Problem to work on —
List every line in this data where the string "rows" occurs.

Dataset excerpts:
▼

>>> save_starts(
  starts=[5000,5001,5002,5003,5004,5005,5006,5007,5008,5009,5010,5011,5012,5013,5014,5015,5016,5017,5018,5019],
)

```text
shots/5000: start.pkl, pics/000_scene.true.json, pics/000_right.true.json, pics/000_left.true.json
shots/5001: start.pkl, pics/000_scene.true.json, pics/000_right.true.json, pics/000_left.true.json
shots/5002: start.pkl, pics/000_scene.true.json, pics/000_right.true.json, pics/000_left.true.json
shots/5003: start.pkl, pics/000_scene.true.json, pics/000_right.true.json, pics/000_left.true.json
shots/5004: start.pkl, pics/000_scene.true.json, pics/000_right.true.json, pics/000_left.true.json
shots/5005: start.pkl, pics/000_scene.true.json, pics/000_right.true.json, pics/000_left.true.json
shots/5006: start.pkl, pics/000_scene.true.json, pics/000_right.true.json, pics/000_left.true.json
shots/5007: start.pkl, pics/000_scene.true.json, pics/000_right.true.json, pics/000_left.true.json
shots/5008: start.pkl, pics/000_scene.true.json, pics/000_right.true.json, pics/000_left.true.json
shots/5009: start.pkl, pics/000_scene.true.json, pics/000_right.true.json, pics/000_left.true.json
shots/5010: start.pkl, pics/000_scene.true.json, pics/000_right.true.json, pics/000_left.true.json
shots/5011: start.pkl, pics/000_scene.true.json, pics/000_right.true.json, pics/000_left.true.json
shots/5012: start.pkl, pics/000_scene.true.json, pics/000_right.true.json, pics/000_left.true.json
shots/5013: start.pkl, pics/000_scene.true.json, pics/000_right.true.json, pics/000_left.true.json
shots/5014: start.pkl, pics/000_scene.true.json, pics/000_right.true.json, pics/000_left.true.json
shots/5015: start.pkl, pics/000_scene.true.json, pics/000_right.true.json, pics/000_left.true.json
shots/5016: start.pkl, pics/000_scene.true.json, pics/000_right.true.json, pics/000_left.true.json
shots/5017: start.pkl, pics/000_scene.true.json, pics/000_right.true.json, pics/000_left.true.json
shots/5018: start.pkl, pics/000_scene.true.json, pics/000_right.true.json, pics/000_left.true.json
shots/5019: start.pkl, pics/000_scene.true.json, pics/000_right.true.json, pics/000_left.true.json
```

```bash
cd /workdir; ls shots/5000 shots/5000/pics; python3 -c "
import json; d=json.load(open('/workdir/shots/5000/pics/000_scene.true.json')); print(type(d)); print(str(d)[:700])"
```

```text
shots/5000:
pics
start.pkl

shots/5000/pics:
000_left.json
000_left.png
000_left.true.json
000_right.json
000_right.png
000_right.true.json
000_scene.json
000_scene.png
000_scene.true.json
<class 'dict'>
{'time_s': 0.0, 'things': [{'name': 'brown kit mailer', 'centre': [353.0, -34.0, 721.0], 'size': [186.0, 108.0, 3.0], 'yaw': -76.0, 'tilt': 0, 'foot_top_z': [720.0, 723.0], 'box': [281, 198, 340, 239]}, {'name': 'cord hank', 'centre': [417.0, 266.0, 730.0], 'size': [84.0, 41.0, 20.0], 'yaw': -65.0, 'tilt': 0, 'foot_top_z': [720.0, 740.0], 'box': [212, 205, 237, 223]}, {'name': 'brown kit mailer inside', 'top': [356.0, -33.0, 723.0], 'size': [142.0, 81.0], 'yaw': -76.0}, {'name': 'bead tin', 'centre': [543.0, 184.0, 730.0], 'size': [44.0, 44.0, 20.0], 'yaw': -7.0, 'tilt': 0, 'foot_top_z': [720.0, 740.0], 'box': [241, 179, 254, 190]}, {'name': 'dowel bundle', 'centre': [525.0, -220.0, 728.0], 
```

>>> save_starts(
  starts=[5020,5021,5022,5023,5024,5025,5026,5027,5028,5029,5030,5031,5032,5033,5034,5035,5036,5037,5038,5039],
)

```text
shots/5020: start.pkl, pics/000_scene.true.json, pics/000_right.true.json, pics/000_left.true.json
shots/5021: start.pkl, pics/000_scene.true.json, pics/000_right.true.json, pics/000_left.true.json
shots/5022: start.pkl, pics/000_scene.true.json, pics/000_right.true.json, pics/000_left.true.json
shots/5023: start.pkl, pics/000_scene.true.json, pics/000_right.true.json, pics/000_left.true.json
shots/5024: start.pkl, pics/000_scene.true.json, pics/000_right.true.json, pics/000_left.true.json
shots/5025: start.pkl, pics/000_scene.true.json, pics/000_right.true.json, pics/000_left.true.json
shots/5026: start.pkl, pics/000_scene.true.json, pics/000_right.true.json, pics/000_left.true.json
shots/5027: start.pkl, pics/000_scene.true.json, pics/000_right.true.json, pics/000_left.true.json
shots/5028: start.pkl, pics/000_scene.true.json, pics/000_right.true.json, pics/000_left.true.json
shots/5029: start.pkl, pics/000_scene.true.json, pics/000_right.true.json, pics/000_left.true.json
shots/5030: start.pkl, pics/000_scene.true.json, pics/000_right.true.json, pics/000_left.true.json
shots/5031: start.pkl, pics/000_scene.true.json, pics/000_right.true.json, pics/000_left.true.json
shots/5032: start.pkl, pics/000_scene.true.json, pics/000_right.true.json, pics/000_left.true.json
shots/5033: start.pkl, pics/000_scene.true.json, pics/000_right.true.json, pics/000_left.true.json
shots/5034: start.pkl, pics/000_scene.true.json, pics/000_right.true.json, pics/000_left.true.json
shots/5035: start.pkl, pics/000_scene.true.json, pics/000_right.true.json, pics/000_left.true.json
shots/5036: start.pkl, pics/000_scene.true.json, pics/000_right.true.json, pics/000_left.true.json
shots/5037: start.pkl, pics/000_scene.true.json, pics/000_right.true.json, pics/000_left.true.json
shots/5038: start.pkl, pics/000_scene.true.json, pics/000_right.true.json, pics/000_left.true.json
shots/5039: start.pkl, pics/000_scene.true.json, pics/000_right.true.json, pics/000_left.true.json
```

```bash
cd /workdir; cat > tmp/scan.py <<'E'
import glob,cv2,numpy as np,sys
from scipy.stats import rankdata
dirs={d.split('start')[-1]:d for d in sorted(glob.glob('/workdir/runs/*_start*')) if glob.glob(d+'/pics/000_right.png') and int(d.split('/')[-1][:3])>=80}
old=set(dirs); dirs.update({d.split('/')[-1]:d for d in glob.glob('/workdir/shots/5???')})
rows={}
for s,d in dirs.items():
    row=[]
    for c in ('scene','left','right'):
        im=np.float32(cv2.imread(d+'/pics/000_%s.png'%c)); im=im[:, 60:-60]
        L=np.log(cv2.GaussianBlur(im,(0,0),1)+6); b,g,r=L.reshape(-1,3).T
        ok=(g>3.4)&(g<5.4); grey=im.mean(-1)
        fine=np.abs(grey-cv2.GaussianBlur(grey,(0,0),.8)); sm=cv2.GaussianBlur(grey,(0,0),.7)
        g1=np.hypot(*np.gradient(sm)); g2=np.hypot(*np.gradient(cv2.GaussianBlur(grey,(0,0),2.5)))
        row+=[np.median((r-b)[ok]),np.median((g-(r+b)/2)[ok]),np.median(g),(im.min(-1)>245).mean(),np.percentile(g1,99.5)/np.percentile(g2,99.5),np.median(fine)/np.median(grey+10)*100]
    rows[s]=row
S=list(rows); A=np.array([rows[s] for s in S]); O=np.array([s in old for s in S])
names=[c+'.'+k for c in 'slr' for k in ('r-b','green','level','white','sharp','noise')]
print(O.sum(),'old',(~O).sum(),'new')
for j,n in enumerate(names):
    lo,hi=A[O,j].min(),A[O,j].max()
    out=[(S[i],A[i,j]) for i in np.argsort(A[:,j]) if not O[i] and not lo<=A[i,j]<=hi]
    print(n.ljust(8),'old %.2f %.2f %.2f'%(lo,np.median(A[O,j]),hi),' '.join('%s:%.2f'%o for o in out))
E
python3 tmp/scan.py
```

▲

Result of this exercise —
rows={}
    rows[s]=row
S=list(rows); A=np.array([rows[s] for s in S]); O=np.array([s in old for s in S])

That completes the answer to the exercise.